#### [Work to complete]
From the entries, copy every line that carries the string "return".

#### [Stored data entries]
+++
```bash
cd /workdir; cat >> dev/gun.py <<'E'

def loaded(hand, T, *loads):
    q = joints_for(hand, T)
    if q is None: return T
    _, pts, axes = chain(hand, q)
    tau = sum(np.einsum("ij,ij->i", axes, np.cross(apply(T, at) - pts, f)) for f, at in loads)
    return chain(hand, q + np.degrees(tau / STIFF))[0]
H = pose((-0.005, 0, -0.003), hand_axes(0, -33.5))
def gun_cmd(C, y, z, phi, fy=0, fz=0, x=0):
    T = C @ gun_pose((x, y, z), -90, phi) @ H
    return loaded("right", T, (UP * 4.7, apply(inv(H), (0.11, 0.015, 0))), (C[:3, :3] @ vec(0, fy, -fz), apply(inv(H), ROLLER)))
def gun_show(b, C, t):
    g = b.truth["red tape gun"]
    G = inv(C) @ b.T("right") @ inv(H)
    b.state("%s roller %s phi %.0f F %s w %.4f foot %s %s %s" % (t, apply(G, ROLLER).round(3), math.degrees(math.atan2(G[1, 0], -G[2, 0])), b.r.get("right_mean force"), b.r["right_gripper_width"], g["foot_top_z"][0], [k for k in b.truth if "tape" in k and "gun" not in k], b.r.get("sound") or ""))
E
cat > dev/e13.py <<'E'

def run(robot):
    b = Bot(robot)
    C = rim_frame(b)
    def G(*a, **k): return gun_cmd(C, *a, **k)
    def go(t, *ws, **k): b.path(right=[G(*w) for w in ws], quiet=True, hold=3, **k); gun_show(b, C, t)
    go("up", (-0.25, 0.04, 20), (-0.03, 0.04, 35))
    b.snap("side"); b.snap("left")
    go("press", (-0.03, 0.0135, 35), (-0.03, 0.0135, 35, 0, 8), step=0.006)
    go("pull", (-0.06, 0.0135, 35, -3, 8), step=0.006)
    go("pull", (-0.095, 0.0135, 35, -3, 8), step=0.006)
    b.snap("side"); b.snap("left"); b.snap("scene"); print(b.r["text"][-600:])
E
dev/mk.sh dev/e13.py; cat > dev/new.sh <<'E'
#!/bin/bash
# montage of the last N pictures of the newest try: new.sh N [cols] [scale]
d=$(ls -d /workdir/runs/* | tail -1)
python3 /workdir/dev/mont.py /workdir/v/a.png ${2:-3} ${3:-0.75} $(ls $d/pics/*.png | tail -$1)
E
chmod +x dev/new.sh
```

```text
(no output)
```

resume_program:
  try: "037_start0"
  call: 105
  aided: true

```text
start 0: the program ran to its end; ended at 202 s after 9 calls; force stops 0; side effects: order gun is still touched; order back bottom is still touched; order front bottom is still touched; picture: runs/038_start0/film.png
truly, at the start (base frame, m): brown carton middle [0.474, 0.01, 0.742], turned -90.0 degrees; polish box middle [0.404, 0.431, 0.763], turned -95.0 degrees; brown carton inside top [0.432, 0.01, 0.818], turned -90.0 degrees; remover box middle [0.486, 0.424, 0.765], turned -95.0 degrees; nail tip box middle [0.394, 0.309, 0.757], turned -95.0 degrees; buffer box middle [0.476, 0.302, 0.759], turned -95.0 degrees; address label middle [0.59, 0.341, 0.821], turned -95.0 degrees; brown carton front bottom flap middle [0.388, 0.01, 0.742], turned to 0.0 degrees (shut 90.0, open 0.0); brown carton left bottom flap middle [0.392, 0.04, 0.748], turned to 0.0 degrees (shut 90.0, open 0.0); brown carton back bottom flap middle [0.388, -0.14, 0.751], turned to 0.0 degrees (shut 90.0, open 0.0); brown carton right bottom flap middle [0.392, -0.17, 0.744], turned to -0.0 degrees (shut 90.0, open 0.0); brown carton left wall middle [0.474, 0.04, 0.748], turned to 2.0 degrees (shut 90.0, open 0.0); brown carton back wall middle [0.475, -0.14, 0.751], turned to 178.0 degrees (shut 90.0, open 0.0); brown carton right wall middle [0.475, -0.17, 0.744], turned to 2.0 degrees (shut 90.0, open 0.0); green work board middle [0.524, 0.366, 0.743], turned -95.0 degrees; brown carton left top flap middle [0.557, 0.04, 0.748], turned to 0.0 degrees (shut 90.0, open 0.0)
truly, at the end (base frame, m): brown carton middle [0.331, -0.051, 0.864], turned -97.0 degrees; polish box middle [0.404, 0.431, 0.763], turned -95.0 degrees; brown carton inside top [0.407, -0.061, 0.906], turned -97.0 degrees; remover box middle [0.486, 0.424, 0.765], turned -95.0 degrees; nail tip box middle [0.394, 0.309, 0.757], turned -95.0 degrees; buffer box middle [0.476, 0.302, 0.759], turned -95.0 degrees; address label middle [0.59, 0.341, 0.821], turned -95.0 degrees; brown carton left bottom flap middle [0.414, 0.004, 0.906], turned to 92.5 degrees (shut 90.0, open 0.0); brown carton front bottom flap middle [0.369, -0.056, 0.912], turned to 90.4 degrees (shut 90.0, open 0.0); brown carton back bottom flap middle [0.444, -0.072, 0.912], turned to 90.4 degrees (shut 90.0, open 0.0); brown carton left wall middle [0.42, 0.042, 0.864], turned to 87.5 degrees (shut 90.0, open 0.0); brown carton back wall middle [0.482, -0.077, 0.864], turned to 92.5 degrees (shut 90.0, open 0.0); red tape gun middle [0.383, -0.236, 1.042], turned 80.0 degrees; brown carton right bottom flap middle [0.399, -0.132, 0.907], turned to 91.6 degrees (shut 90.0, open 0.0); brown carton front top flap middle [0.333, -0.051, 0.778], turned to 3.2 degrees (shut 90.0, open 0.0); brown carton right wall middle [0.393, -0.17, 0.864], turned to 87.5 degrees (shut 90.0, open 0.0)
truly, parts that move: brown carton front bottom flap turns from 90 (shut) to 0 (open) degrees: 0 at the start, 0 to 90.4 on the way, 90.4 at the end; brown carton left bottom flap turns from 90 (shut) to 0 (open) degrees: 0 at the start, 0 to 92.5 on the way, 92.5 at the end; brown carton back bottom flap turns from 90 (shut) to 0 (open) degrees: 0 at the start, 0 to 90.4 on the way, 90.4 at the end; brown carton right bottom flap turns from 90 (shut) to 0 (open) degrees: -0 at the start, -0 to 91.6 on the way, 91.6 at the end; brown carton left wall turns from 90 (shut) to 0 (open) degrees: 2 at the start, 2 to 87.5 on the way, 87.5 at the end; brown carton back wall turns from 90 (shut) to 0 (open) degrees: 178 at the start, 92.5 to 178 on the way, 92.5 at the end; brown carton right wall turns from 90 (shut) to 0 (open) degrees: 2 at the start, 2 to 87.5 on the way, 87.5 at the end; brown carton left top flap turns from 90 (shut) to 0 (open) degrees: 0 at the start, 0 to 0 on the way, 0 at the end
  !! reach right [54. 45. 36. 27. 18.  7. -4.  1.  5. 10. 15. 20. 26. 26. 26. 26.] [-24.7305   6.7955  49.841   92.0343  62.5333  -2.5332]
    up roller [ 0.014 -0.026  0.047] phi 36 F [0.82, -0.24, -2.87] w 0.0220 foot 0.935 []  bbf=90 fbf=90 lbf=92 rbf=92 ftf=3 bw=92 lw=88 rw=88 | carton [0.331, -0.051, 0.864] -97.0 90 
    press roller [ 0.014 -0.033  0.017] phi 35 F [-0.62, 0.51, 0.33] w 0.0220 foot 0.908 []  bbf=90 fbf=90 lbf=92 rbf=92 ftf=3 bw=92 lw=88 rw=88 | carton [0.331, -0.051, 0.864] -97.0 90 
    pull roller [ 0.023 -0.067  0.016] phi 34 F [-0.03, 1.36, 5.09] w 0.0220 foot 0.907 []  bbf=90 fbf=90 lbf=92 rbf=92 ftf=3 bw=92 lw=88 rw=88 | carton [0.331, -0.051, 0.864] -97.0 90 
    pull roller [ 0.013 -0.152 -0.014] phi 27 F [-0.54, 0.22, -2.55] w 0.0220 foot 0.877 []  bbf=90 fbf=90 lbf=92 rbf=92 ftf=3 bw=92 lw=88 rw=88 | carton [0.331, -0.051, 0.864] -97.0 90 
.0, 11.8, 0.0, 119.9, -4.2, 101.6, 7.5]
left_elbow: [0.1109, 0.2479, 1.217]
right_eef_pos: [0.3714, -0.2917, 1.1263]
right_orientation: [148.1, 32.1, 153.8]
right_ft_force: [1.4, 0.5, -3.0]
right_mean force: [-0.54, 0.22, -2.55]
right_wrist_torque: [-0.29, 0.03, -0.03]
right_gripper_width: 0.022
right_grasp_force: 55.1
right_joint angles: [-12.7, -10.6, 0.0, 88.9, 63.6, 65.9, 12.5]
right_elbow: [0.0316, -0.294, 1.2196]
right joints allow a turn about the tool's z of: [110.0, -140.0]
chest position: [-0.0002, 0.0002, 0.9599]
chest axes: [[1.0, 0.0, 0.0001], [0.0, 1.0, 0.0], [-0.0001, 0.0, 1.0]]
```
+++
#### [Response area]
    if q is None: return T
    return chain(hand, q + np.degrees(tau / STIFF))[0]
    return loaded("right", T, (UP * 4.7, apply(inv(H), (0.11, 0.015, 0))), (C[:3, :3] @ vec(0, fy, -fz), apply(inv(H), ROLLER)))
    def G(*a, **k): return gun_cmd(C, *a, **k)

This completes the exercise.